General characteristics
- Class & type: Alamosa-class cargo ship
- Type: C1-M-AV1
- Tonnage: 5,032 long tons deadweight (DWT)
- Displacement: 2,382 long tons (2,420 t) (standard); 7,450 long tons (7,570 t) (full load);
- Length: 388 ft 8 in (118.47 m)
- Beam: 50 ft (15 m)
- Draft: 21 ft 1 in (6.43 m)
- Installed power: 1 × Nordberg, TSM 6 diesel engine ; 1,750 shp (1,300 kW);
- Propulsion: 1 × propeller
- Speed: 11.5 kn (21.3 km/h; 13.2 mph)
- Capacity: 3,945 t (3,883 long tons) DWT; 9,830 cu ft (278 m^{3}) (refrigerated); 227,730 cu ft (6,449 m^{3}) (non-refrigerated);
- Complement: 15 Officers; 70 Enlisted;
- Armament: 1 × 3 in (76 mm)/50 caliber dual purpose gun (DP); 6 × 20 mm (0.8 in) Oerlikon anti-aircraft (AA) cannons;

= USS Pembina (AK-200) =

Cargo ship of the United States Navy

USS Pembina (AK-200) – later known as USNS Pembina (T-AK-200) -- was an that was constructed for the U.S. Navy during the closing period of World War II. She supported the end-of-war Navy effort and was subsequently placed in service with the US Army under the Shipping Control Authority for the Japanese Merchant Marine with a Japanese crew in Yokosuka, Japan.

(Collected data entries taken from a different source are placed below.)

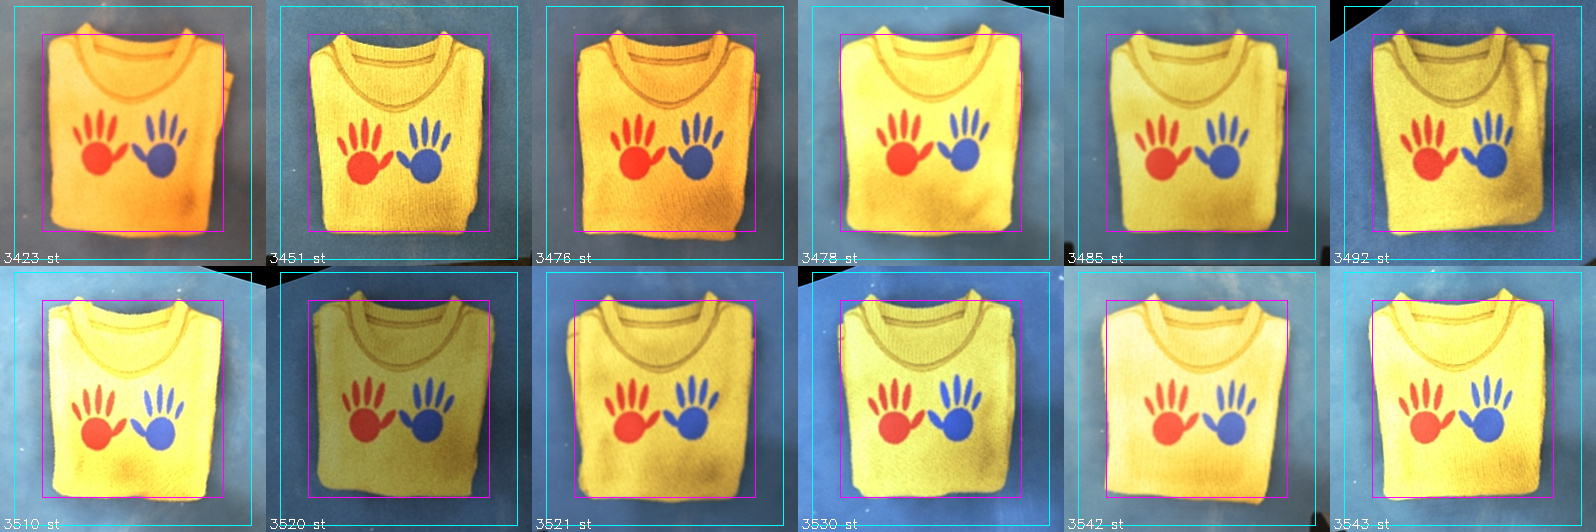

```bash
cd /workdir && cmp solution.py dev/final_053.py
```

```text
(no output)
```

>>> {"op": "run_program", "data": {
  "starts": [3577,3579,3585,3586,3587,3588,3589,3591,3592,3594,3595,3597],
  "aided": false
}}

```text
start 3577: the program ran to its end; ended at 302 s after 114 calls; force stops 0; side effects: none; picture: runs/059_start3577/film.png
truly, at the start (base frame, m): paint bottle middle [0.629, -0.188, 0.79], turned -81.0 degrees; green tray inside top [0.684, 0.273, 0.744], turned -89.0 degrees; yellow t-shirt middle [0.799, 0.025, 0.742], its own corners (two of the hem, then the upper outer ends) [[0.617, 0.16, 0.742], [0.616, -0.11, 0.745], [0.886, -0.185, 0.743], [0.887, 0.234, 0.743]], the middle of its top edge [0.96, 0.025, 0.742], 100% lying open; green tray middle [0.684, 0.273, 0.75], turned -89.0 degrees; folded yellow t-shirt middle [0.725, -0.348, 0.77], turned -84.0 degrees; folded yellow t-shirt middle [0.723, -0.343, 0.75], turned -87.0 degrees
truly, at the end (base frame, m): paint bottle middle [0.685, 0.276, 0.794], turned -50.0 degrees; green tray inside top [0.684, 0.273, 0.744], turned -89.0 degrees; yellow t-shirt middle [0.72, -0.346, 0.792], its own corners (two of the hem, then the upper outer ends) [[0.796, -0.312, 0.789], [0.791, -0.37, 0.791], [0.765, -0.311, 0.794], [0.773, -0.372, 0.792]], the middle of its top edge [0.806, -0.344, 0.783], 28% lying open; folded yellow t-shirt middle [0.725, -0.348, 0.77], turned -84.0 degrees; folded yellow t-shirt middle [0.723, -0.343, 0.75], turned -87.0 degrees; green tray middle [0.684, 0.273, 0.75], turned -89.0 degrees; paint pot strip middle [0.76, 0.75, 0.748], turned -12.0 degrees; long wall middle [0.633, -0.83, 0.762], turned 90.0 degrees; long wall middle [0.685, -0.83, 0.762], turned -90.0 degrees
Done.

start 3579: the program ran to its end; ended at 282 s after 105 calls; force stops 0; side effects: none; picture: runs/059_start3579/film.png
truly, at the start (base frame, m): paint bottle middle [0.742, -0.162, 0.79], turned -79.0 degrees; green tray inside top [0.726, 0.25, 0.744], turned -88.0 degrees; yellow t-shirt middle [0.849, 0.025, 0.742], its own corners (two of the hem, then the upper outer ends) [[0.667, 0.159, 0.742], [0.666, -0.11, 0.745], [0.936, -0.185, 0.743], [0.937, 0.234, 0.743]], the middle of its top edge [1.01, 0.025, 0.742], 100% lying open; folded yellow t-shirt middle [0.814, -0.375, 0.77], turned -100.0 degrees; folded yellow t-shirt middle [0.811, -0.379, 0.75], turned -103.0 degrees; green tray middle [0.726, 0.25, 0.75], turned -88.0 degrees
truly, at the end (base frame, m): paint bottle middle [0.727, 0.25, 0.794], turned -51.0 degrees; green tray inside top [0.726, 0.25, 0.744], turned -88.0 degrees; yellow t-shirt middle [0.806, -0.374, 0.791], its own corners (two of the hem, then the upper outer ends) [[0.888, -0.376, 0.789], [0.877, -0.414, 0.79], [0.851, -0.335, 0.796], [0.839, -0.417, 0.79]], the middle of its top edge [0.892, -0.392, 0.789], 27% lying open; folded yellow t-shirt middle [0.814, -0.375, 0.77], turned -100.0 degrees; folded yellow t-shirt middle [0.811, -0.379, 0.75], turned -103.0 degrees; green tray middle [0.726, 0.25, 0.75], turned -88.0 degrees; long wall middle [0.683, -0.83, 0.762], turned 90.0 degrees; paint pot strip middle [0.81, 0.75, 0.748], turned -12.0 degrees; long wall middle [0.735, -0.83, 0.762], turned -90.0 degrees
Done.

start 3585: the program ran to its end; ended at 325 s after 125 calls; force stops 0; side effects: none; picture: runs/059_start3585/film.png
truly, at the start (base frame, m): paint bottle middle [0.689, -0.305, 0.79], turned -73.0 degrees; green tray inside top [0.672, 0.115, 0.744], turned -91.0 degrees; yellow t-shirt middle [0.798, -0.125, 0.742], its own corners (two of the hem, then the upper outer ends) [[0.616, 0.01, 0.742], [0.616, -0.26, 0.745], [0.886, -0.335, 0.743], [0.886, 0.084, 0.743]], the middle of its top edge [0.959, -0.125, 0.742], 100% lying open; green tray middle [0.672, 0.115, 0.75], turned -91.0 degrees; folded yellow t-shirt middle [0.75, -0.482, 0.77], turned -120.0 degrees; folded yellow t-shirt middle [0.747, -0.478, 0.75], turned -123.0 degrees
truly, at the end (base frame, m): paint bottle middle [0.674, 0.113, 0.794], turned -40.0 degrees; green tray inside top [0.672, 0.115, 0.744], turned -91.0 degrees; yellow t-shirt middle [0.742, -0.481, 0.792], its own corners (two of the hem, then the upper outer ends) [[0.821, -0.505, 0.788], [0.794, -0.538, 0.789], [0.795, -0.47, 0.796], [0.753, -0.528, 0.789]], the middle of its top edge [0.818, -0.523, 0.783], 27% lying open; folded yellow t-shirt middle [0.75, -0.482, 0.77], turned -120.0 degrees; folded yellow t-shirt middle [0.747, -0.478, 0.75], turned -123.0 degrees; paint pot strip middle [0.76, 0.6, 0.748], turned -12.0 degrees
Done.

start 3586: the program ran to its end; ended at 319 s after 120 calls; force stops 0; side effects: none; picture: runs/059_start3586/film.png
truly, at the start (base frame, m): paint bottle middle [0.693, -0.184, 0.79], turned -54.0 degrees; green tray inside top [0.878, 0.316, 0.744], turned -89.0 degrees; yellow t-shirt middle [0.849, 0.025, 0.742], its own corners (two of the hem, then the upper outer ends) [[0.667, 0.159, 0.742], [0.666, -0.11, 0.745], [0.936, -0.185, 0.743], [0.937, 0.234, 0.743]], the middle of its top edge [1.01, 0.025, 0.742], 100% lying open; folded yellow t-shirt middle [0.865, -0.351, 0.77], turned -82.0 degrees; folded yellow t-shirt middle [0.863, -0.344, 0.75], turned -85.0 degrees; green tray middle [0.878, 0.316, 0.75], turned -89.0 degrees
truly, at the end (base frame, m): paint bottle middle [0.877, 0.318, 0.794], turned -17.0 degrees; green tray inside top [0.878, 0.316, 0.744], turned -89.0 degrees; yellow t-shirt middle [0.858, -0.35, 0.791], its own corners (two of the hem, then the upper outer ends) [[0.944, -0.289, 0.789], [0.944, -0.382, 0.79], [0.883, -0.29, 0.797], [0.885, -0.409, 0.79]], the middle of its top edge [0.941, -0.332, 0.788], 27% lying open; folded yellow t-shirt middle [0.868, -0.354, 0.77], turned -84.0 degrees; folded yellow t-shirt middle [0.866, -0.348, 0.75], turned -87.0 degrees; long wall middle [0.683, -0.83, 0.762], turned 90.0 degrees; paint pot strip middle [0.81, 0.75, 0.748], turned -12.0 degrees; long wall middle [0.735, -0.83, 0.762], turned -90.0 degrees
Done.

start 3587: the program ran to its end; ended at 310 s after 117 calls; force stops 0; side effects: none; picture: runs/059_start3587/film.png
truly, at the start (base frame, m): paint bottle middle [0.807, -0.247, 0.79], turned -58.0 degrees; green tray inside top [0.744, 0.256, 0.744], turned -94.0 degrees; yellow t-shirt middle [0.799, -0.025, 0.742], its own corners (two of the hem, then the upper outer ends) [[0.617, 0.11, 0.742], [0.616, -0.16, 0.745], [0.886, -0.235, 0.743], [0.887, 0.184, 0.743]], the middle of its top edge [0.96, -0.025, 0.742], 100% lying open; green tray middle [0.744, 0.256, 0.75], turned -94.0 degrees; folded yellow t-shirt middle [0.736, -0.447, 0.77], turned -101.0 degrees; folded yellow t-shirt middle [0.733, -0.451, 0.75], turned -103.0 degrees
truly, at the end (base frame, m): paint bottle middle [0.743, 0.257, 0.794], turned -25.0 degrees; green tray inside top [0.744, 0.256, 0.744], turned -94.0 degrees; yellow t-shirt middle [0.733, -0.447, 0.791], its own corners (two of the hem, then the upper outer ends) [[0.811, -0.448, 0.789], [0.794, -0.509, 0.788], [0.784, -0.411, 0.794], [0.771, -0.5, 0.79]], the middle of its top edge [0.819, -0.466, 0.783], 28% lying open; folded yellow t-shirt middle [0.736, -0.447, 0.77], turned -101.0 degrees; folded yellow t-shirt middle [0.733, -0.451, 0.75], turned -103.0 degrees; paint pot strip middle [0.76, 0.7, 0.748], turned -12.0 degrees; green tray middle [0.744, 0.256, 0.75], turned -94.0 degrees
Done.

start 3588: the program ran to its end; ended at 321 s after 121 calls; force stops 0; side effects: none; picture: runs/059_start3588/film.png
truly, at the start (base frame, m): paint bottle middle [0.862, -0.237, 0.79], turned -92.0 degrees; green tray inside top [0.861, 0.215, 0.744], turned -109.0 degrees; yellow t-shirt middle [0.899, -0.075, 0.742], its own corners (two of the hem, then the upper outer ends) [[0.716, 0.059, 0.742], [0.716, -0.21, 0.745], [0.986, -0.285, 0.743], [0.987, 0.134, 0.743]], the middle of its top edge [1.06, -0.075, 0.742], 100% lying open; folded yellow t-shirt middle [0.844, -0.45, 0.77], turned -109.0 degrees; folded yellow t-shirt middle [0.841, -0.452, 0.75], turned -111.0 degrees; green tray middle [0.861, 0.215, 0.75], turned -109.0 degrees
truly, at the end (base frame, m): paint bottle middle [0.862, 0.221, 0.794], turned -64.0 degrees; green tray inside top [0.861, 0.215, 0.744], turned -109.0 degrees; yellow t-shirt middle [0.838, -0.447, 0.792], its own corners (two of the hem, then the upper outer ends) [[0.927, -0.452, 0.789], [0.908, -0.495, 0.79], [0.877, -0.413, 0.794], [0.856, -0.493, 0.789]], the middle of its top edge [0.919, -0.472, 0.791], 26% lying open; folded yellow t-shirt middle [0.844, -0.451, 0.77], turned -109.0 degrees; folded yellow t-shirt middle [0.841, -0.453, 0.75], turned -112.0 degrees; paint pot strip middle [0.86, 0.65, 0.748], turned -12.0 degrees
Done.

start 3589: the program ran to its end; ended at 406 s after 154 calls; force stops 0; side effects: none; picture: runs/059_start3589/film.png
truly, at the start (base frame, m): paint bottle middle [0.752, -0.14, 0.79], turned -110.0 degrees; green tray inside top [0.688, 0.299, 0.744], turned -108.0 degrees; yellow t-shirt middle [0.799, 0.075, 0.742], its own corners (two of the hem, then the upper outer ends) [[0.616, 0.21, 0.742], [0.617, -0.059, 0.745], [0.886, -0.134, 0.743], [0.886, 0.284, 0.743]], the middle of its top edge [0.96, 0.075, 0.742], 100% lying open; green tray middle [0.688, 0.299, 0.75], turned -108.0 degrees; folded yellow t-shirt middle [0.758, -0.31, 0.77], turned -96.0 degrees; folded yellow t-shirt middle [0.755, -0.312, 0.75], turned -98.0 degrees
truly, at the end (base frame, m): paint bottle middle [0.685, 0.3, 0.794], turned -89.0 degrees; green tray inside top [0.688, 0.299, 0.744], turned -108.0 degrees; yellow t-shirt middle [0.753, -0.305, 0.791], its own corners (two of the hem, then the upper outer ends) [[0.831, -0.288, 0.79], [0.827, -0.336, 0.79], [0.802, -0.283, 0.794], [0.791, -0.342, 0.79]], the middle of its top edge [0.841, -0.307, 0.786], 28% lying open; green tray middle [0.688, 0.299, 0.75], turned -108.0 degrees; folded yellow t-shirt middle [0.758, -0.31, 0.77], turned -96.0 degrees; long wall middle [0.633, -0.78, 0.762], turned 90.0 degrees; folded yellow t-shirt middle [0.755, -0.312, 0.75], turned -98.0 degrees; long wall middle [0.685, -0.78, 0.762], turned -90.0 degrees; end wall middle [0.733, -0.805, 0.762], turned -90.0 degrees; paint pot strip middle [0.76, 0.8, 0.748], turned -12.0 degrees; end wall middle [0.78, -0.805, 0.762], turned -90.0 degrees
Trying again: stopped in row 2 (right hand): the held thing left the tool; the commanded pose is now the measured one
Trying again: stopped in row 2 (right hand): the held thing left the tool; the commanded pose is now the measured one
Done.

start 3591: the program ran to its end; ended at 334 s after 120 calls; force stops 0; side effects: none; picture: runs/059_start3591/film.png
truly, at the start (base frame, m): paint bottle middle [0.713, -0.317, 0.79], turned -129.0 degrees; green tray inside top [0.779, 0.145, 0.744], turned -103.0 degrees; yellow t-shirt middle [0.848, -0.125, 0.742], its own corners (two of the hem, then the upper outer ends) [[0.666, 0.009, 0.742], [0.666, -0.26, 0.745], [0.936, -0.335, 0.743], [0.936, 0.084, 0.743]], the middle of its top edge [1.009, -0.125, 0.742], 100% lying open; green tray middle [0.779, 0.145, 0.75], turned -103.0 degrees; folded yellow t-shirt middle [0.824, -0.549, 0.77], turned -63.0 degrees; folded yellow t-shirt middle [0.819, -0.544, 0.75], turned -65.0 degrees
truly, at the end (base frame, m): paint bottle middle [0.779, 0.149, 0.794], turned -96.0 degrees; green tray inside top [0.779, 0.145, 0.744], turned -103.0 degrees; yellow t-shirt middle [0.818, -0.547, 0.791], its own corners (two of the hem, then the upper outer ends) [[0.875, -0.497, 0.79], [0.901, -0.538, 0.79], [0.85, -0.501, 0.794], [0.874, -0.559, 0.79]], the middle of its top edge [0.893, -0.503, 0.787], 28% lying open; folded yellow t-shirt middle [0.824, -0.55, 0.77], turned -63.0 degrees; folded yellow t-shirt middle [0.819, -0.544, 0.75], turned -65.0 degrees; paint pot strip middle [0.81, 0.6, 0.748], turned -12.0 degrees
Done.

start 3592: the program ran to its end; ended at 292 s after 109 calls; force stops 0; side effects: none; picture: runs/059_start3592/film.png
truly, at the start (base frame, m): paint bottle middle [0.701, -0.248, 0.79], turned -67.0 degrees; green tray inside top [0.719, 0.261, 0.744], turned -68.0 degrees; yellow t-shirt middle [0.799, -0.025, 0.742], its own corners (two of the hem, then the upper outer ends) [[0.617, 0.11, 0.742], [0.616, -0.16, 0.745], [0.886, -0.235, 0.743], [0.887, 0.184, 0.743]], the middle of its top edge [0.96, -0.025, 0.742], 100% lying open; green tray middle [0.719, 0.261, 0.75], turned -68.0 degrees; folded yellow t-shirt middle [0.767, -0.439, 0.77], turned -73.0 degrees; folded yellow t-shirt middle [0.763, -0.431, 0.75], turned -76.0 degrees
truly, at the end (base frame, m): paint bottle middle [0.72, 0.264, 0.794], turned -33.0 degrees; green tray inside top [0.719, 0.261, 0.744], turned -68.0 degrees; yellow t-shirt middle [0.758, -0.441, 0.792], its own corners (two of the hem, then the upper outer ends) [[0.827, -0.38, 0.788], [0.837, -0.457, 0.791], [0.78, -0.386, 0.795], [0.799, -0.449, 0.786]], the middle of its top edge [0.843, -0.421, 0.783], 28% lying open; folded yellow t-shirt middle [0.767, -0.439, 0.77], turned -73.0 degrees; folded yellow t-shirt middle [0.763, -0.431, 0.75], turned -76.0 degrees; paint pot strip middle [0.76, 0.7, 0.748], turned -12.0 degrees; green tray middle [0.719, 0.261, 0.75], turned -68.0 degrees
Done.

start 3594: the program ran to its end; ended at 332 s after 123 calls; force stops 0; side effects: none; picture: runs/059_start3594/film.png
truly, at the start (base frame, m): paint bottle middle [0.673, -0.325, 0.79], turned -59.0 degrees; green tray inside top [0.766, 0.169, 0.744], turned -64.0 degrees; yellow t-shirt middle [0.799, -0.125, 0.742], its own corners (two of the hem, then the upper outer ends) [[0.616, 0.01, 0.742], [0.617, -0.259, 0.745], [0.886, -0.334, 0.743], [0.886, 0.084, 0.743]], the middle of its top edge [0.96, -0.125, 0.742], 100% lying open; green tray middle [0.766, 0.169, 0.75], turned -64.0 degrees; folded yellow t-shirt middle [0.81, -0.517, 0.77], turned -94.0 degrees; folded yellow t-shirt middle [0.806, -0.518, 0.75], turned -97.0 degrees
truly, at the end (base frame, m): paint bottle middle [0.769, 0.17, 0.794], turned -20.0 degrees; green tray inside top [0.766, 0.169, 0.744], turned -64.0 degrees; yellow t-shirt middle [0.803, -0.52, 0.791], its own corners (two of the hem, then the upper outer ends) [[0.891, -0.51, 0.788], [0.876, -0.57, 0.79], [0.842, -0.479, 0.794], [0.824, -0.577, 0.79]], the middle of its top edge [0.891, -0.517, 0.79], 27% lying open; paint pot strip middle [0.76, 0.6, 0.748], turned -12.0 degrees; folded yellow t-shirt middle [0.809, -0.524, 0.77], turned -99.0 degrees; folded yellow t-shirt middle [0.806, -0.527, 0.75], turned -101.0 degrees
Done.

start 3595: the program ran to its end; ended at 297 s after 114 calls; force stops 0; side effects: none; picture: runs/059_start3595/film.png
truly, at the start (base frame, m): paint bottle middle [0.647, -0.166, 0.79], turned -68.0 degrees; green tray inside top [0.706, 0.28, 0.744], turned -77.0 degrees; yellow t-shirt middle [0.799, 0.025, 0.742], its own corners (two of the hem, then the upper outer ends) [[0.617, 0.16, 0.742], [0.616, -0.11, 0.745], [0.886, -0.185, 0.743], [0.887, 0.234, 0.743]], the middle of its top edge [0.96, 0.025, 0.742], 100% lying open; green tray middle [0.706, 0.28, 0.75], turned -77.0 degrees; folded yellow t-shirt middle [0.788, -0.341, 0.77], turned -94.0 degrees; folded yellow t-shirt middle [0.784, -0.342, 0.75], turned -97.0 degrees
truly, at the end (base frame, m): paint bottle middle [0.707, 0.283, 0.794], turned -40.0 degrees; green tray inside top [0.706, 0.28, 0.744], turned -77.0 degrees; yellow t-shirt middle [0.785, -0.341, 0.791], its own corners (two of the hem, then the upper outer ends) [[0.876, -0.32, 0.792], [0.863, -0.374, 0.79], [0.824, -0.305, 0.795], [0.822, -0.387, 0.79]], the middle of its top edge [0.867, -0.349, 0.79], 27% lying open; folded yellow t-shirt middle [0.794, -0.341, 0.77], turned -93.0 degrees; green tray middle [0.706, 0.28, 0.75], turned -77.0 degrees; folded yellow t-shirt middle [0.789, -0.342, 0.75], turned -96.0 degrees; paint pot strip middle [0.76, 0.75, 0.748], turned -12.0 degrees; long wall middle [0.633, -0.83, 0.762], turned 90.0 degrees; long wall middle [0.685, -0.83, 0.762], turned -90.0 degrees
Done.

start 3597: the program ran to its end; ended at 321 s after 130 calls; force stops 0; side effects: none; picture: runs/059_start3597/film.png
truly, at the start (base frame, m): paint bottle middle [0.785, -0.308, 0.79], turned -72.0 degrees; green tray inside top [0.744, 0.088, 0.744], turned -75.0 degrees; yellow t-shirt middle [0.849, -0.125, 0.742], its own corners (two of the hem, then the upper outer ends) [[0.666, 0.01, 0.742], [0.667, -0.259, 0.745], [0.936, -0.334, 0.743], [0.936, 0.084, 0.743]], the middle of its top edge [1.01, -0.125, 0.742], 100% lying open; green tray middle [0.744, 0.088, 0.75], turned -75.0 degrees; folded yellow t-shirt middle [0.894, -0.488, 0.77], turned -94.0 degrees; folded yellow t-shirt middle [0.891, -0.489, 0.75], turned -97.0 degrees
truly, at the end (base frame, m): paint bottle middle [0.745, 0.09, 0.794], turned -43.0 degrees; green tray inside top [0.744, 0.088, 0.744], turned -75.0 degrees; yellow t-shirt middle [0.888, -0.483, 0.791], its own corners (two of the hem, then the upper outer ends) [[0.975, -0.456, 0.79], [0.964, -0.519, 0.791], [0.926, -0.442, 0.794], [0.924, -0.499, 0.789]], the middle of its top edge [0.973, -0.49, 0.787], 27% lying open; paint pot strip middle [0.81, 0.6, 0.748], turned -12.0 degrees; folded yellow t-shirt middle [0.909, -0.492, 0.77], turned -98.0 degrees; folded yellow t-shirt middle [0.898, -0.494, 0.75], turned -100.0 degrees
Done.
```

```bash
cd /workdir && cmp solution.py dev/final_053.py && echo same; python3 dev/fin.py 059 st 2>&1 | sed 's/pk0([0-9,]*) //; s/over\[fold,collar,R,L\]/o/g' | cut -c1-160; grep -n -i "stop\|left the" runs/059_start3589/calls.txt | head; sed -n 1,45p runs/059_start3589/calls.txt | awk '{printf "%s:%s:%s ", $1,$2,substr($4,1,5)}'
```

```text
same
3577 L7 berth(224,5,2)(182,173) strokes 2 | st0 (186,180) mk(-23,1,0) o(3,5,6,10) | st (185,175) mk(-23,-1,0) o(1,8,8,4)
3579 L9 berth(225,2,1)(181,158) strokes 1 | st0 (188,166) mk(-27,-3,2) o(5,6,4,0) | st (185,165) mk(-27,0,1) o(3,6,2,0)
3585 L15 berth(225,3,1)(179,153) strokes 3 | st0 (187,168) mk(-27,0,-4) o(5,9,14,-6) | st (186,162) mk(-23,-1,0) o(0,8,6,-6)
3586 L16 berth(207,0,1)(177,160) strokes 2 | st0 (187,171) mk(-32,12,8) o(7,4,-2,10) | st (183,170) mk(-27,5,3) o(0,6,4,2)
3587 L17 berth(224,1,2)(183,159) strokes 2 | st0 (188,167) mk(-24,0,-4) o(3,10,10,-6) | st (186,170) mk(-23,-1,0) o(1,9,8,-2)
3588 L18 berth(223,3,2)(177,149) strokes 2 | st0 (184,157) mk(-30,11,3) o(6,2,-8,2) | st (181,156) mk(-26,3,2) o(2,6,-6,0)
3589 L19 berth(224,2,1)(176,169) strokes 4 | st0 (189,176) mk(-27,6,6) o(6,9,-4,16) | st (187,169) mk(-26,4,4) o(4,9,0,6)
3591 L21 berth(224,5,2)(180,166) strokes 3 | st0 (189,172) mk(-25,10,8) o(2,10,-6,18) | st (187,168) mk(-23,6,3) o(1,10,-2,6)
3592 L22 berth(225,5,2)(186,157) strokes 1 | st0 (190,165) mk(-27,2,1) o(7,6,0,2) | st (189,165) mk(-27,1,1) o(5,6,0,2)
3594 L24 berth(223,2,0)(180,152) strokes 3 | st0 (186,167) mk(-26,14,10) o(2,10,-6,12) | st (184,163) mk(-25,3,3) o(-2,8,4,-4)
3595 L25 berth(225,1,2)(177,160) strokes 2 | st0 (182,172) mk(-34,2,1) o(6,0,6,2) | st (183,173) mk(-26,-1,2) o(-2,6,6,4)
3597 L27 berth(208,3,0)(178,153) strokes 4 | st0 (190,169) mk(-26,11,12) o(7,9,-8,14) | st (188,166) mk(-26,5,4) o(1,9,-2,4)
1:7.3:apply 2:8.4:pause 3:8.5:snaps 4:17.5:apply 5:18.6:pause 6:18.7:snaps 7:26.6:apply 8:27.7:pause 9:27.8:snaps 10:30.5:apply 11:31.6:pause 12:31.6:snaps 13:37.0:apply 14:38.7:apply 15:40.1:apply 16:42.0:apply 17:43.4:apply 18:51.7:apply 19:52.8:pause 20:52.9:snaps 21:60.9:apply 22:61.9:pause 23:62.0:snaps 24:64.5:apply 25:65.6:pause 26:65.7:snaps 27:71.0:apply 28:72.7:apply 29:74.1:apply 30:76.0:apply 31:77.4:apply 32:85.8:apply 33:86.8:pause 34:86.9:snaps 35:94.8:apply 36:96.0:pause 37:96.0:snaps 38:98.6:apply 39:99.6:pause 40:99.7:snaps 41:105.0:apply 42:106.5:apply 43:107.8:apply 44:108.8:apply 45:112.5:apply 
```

In 1951, she was returned to the Navy and served the remainder of her Navy career with the Military Sea Transportation Service. In 1968 she was again transferred to the Army as USAT Resolute and served with the Army until she was returned to the U.S. Maritime Administration and sold in 1980.

==Construction==
The second ship to be so named by the Navy, Pembina (AK–200) was laid down 23 June 1944, MC Hull 2154, by the Globe SB Co., Superior, Wisconsin, launched 14 October 1944; sponsored by Miss Elizabeth Mann; acquired by the Navy through the Maritime Commission 9 May 1945; and commissioned 25 May 1945.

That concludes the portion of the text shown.